Published online by Cambridge University Press: 14 June 2025
My wife broke her arm in 2023, and one of our many doctor visits involved an emergency room trip when an urgent care doctor suspected circulatory damage. I was in line to go through security behind a young Black woman. The (white) security guard stopped her before she entered the screening machine and asked whether she had any guns or knives. She said no. He stared at her and made her go through the screening machine very slowly.
Then, it was my turn. As I emptied my pockets, the guard glanced at me and waved me through the screening machine without saying anything. When I collected my things, I noticed that the guard had picked up a book and appeared to be absorbed in it. He had not even watched as I passed through the checkpoint.
While I will never know what that guard was thinking, either about the Black woman or about me, it's reasonable to think that the question the guard asked her—but not me—followed from an assumption. He thought there was a chance that she was armed, but not that I was.
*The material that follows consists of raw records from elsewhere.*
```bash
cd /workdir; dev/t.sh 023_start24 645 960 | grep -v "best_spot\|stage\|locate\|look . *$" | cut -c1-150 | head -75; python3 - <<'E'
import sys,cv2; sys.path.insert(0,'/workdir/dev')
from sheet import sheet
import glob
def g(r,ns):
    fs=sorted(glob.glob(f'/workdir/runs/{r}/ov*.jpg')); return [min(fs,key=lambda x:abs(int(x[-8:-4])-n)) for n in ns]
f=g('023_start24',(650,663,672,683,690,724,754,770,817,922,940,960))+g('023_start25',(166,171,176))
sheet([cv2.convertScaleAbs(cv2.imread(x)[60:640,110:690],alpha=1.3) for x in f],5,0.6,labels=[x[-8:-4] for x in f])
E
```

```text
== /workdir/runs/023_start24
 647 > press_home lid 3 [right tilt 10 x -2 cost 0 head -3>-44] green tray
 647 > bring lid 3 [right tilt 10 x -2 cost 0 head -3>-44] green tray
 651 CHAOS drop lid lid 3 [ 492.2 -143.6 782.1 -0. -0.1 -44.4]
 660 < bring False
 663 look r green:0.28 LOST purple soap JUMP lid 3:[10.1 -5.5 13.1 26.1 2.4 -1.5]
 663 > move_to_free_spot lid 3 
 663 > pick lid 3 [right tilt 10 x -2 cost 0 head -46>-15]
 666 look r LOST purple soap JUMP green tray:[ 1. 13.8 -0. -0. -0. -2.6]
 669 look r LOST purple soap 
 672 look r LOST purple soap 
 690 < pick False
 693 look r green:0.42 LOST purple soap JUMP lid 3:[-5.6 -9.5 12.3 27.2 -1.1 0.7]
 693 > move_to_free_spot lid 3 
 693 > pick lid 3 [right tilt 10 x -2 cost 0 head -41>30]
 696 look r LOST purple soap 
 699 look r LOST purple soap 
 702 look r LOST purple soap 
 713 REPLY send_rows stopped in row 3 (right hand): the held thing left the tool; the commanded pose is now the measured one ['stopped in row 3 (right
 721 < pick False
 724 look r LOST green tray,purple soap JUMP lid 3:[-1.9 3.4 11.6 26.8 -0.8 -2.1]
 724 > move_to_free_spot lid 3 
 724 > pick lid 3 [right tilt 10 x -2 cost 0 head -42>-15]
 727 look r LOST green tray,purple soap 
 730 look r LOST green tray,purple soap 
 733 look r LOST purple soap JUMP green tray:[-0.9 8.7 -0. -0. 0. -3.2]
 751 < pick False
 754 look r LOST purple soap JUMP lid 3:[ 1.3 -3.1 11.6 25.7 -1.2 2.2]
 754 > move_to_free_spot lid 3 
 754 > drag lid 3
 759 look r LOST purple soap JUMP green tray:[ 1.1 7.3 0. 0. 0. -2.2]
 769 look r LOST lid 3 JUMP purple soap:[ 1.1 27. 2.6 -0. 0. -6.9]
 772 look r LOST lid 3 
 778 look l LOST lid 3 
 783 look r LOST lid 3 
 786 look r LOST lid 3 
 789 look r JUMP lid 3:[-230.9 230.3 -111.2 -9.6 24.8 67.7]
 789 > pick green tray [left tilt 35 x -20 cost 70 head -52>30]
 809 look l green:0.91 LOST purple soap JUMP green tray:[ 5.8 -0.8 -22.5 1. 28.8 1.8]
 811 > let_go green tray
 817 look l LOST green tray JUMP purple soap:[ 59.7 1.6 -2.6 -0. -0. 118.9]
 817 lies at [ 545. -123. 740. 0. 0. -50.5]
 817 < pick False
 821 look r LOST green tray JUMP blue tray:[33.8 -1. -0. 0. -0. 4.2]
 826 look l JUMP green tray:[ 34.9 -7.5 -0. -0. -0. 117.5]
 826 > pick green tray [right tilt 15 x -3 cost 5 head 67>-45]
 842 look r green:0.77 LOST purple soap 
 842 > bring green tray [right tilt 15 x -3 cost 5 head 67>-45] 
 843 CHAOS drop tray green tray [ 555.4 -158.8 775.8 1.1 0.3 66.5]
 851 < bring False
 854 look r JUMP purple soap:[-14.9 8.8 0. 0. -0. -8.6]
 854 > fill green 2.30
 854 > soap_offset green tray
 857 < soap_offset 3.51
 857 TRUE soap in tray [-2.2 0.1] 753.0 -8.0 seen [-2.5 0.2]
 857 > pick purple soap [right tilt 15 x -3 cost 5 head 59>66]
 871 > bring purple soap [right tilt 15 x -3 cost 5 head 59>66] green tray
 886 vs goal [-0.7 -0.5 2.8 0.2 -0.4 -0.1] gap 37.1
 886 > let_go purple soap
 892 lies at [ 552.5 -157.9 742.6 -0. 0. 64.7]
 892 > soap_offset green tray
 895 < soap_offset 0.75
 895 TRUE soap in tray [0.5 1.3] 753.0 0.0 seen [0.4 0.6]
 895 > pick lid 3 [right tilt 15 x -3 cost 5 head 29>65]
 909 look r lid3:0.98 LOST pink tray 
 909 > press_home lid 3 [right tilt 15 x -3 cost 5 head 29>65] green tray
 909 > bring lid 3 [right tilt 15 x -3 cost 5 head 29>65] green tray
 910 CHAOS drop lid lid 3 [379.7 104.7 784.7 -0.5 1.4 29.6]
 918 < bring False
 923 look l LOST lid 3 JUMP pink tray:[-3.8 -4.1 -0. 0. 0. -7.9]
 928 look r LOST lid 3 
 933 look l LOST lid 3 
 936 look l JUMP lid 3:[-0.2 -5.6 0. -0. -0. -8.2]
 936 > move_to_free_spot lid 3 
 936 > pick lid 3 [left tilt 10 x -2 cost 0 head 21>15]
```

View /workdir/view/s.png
As with all those police officers who did not pull me over, I was understood to be innocent until proven guilty—a courtesy not extended to the woman in front of me.
In Chapter 3, I listed assumptions that can inform whether someone receives the benefit of the doubt or has it withheld from them. Many of those assumptions fall into one of three clusters: competence, morality, and dangerousness. This chapter discusses assumptions about competence, trustworthiness, and innocence. It then addresses self-fulfilling prophecies, which are circumstances in which acting on an assumption changes reality such that the assumption becomes true even though it was not initially so.
Competence
I’m white, so I’m expected to be smarter.
Men are assumed to be competent until proven otherwise, whereas a woman is assumed to be incompetent until she proves otherwise.
I was highly educated. I spoke in the way one might expect of someone with a lot of formal education. I had health insurance. I was married. All of my status characteristics screamed ‘competent,’ but nothing could shut down what my blackness screams when I walk into the room.